I have written so many lengthy posts about Chin's line of questioning that I'm just not going to rehearse them here again. There is little doubt in my mind that Chin, who was a very fine labor lawyer, who was mentored by the late Judith Vladeck, an icon of modern labor law, and who is a fine Judge, was giving Kessler the opening to make the arguments that Olson has now made in his brief regarding the shifting grounds of the NFL's "overwhelming evidence." He's an Appellate Judge and he wasn't going to come right out and say, "Gee, Mr. Kessler, isn't it possible that the NFL has just been making its evidence up as it goes along?" Instead, he asked a provocative question to test Kessler and Kessler got flustered and lost his cool.

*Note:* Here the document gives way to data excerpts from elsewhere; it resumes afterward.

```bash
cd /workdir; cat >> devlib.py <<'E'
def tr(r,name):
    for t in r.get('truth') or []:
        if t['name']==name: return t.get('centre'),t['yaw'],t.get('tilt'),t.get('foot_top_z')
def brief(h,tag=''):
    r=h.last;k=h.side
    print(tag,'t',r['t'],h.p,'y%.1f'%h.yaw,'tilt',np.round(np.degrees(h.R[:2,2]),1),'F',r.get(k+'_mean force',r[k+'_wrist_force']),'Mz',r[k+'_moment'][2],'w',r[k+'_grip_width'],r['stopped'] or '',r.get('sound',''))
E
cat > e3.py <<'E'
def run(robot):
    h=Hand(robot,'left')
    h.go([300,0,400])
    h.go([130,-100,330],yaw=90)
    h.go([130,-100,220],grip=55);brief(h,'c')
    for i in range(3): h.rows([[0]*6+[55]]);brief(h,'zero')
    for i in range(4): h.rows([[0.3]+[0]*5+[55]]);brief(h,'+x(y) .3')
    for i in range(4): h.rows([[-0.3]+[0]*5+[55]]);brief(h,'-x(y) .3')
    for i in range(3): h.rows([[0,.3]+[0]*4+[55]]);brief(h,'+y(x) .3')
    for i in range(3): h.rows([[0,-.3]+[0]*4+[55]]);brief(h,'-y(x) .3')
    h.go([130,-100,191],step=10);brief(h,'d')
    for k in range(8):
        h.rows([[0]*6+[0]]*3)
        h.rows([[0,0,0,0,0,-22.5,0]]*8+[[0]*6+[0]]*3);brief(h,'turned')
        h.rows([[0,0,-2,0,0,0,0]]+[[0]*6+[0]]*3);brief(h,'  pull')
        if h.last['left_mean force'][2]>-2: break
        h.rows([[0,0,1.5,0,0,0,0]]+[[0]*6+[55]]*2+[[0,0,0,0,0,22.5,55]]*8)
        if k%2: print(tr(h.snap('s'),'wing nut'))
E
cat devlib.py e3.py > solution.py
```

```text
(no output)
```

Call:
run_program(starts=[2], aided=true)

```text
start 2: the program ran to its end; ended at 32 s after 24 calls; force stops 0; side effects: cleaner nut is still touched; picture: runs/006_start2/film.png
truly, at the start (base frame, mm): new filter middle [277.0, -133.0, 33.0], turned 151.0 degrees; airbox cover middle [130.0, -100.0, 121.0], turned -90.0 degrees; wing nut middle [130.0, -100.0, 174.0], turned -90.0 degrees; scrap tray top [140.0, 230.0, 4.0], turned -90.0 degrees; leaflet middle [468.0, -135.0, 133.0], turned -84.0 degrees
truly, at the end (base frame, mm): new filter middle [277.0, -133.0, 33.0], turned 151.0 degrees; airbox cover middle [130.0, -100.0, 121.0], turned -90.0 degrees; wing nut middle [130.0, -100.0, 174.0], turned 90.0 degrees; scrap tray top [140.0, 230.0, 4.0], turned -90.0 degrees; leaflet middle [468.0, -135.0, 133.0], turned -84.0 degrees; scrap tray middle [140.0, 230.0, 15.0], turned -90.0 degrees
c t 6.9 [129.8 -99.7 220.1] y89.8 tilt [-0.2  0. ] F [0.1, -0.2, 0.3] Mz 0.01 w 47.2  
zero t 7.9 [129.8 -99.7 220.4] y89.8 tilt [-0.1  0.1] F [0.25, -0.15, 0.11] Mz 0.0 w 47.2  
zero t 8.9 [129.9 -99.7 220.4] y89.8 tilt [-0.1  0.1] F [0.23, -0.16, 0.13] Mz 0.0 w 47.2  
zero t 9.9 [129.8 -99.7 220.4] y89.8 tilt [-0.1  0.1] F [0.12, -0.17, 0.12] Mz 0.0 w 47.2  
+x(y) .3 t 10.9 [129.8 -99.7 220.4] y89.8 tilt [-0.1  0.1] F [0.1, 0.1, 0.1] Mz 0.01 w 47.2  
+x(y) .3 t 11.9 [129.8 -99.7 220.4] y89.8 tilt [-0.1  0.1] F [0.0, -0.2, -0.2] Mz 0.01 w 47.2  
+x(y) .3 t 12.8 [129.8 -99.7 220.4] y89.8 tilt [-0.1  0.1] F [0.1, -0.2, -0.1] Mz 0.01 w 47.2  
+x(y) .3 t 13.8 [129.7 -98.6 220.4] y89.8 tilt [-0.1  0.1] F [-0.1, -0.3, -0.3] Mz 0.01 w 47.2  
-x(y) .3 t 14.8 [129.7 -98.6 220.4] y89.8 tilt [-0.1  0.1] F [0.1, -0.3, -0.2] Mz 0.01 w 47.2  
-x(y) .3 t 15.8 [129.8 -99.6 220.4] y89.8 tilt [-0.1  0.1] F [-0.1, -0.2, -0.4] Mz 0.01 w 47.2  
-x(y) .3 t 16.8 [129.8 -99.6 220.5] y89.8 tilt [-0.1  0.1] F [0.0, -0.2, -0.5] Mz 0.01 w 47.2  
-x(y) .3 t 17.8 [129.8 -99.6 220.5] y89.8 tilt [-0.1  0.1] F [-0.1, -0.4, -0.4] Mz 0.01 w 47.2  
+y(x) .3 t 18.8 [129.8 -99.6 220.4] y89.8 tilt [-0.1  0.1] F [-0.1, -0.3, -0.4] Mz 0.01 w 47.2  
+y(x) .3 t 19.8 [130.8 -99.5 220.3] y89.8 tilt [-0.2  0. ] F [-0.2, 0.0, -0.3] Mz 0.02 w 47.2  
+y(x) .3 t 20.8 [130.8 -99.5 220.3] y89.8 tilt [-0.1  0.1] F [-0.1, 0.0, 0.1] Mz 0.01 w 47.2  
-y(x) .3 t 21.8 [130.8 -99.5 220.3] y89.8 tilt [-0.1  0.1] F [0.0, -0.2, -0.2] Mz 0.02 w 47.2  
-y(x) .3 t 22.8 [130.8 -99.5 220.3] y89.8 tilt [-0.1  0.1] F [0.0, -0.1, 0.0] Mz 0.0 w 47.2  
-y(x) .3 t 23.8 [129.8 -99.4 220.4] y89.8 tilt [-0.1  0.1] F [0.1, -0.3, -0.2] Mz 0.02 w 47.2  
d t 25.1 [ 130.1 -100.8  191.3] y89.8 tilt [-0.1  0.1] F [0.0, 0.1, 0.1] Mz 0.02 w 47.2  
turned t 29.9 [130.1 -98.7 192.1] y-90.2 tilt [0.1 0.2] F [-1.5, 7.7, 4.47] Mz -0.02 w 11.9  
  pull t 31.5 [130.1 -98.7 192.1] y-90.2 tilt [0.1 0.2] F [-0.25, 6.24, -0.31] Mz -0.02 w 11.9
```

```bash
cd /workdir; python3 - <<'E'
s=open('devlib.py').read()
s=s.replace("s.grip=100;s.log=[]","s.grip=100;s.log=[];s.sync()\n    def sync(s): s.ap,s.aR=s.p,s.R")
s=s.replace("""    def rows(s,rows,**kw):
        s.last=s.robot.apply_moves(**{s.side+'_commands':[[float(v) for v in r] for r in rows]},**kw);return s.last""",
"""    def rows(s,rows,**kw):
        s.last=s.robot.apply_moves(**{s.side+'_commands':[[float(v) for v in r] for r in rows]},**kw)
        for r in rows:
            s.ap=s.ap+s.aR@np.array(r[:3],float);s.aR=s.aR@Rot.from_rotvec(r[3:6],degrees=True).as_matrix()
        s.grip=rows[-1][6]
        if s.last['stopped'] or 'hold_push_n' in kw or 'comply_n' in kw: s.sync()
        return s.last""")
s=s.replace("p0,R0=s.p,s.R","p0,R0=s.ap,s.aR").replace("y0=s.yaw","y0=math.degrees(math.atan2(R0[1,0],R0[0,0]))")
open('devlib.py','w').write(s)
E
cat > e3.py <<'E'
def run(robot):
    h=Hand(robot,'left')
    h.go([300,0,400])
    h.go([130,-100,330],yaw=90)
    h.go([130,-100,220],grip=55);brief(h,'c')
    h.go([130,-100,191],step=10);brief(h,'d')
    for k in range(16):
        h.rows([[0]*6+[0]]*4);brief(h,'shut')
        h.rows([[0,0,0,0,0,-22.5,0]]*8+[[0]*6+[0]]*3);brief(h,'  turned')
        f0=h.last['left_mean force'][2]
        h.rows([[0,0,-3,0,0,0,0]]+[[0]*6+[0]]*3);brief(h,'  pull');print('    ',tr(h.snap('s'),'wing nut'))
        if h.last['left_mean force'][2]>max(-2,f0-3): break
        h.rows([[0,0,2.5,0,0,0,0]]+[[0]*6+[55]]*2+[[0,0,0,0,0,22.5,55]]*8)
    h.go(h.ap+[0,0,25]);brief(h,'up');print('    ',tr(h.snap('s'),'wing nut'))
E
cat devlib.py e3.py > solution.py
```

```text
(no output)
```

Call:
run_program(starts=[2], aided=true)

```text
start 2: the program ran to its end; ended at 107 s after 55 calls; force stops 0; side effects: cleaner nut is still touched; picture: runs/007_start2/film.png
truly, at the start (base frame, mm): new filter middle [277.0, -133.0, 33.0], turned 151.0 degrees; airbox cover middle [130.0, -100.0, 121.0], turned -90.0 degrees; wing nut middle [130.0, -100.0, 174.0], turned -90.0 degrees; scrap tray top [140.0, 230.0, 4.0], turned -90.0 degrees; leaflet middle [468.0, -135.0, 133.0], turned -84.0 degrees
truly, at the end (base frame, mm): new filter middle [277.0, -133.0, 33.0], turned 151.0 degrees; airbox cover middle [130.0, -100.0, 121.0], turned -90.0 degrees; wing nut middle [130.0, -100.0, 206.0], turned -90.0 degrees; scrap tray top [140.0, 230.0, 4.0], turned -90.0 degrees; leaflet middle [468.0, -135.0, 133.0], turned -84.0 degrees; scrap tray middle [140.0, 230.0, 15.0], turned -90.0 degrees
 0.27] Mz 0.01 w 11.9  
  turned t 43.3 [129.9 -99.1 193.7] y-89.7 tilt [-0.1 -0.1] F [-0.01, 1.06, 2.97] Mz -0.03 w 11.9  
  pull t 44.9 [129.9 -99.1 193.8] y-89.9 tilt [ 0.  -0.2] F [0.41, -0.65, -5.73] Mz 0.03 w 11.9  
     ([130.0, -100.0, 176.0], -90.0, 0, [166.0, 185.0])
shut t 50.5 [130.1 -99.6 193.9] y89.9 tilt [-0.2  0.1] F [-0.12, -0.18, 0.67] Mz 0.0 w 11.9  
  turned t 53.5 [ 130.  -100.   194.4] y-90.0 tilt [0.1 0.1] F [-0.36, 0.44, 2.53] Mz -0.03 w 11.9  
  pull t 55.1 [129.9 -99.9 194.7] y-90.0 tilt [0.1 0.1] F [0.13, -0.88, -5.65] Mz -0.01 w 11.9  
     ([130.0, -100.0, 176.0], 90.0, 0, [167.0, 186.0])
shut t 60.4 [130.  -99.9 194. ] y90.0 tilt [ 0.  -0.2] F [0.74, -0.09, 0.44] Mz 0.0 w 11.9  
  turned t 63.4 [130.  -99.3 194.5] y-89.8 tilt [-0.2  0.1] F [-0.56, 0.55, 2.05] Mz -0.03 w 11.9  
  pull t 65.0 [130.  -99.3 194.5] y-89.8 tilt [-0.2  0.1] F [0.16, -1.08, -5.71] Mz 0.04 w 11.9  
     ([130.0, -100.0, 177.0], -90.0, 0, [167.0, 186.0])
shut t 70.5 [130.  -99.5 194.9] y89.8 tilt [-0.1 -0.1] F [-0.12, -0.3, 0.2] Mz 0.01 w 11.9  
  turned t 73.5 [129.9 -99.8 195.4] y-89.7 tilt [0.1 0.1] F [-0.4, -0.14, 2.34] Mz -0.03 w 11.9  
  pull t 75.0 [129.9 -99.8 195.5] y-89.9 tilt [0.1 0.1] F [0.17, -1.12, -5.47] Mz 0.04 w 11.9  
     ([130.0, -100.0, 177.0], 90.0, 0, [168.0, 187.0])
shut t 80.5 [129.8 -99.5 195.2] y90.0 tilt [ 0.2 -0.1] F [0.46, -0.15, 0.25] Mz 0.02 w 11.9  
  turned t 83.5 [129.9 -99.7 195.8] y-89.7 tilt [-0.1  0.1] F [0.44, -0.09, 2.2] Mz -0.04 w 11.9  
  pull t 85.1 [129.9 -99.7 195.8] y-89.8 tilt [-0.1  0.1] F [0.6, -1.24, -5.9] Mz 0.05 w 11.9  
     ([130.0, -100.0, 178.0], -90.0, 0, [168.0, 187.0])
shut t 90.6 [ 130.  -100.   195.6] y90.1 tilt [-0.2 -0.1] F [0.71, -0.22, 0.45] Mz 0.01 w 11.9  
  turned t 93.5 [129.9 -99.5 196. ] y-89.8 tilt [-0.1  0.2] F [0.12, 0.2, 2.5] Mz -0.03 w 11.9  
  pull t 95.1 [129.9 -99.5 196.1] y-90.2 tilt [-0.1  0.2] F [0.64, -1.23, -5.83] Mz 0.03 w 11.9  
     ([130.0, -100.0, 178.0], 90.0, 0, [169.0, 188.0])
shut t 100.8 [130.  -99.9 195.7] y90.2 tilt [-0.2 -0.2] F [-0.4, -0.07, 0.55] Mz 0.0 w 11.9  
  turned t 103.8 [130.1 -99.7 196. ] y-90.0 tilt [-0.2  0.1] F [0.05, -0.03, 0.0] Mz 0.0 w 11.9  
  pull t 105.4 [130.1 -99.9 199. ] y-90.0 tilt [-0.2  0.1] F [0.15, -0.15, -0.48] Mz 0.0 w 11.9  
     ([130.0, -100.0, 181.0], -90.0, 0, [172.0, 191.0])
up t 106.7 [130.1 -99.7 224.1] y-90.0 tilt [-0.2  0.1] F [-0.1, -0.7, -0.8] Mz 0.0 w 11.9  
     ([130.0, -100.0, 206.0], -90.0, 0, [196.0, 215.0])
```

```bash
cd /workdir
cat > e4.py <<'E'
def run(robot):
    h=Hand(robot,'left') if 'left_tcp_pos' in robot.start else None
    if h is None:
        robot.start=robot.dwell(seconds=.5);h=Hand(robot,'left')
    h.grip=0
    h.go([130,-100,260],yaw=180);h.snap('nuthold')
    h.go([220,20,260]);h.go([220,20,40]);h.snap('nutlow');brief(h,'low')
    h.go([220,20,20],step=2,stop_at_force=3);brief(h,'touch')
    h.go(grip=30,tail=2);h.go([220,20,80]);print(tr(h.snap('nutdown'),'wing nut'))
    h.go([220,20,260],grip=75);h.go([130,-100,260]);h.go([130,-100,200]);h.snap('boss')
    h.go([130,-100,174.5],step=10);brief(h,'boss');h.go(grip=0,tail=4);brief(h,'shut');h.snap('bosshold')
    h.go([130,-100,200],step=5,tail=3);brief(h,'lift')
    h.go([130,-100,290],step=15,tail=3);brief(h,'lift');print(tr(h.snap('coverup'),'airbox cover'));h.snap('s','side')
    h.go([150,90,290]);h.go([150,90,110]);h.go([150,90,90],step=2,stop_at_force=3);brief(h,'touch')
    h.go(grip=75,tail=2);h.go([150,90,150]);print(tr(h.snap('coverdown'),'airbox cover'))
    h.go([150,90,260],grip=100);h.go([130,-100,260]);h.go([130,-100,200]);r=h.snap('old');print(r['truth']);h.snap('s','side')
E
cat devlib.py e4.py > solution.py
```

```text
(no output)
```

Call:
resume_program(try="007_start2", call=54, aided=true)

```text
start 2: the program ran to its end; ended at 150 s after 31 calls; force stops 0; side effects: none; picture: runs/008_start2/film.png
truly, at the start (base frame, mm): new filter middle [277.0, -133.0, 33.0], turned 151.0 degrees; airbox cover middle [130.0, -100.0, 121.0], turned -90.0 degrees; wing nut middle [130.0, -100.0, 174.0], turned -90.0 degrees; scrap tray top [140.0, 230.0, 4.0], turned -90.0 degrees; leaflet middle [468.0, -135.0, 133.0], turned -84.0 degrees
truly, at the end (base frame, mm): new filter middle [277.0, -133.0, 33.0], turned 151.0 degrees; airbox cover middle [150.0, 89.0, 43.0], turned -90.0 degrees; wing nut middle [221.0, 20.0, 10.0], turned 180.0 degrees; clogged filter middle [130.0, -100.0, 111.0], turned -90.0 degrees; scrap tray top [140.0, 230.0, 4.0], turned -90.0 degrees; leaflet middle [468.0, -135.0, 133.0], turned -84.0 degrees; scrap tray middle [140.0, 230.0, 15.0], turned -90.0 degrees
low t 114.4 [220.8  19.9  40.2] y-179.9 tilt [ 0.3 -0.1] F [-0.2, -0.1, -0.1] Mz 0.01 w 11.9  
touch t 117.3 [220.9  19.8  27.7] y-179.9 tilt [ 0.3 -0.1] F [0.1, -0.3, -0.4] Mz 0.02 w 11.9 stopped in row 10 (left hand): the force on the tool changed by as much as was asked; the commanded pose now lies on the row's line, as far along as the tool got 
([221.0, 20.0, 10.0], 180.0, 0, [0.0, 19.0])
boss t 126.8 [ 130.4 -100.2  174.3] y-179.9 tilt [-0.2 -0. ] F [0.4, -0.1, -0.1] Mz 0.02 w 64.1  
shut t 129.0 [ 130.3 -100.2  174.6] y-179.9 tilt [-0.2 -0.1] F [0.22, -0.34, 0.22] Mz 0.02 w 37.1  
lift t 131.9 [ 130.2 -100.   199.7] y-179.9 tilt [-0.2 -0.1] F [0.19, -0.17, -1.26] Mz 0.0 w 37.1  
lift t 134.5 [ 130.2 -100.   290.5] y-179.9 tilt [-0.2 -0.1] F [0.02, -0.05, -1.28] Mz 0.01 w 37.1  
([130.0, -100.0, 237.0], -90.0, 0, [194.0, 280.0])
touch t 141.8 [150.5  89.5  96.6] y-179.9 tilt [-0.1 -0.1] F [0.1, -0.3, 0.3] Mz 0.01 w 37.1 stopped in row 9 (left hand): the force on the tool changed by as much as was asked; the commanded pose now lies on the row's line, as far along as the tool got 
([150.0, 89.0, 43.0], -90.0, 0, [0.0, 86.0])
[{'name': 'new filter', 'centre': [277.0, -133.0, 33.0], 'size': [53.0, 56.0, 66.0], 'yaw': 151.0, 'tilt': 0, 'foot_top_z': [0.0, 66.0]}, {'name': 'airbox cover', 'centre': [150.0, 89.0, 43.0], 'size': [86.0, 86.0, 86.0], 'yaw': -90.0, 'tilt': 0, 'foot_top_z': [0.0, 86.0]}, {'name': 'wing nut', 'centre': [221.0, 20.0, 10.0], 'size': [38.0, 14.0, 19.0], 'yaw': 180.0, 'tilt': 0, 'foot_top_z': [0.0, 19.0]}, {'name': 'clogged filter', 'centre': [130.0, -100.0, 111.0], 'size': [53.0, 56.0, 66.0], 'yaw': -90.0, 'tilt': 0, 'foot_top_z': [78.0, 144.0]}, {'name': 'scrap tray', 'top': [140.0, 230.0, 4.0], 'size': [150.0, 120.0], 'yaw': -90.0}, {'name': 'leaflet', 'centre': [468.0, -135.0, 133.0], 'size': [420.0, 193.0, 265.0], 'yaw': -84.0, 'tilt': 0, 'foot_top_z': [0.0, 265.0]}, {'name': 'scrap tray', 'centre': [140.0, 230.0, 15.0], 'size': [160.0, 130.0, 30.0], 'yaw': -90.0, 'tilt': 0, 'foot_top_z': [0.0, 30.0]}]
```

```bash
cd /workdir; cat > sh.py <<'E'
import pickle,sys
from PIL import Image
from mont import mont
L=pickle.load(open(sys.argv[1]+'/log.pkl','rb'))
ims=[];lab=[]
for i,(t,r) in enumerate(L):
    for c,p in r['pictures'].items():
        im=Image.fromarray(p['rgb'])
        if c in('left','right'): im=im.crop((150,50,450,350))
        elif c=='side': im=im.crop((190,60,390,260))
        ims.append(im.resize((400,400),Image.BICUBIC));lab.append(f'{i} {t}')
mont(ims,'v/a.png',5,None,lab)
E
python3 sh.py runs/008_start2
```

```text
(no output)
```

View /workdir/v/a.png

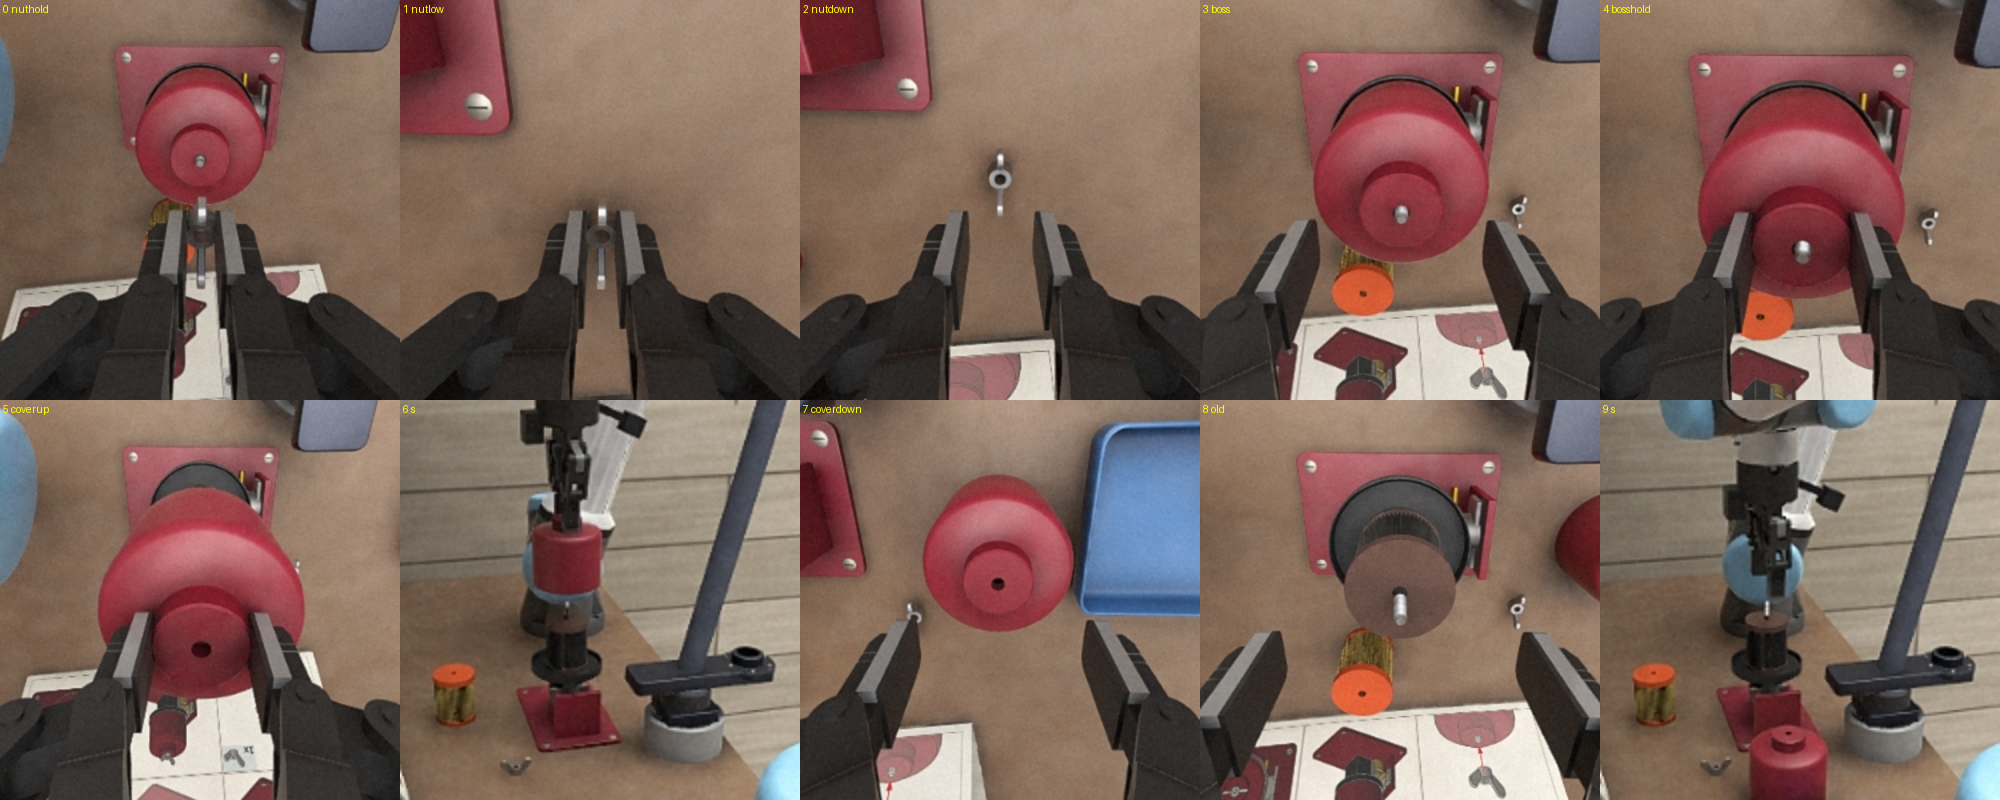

Since I have spent so much time on this in other threads, I'm really not ready to get into an argument about it here.
 
Maybe, at this very moment, Chief Judge Katzmann has his young law clerks perusing all
the various Brady submissions in a search for the truth.
 
I have no idea what happened between Kessler and his colleagues, as I wasn't in the room, but I have no doubt that they tried to prepare him to the best of their abilities, if he was insisting on stepping outside of his area of expertise. Kessler is a trial lawyer, he is not accustomed to dealing with provocative and even obnoxious questions from Appellate Judges.

I have written so many lengthy posts about Chin's line of questioning that I'm just not going to rehearse them here again. There is little doubt in my mind that Chin, who was a very fine labor lawyer, who was mentored by the late Judith Vladeck, an icon of modern labor law, and who is a fine Judge, was giving Kessler the opening to make the arguments that Olson has now made in his brief regarding the shifting grounds of the NFL's "overwhelming evidence." He's an Appellate Judge and he wasn't going to come right out and say, "Gee, Mr. Kessler, isn't it possible that the NFL has just been making its evidence up as it goes along?" Instead, he asked a provocative question to test Kessler and Kessler got flustered and lost his cool.

Since I have spent so much time on this in other threads, I'm really not ready to get into an argument about it here.

I know what you have stated.. Doesn't change the fact that both Chin and Parker focused more on the evidence and not on the procedure.

Personally, if appellate judges are being provocative and obnoxious, they don't belong on the bench. Their job is supposed to be to determine if the lower court made an error based on the arguments presented. but that is just me.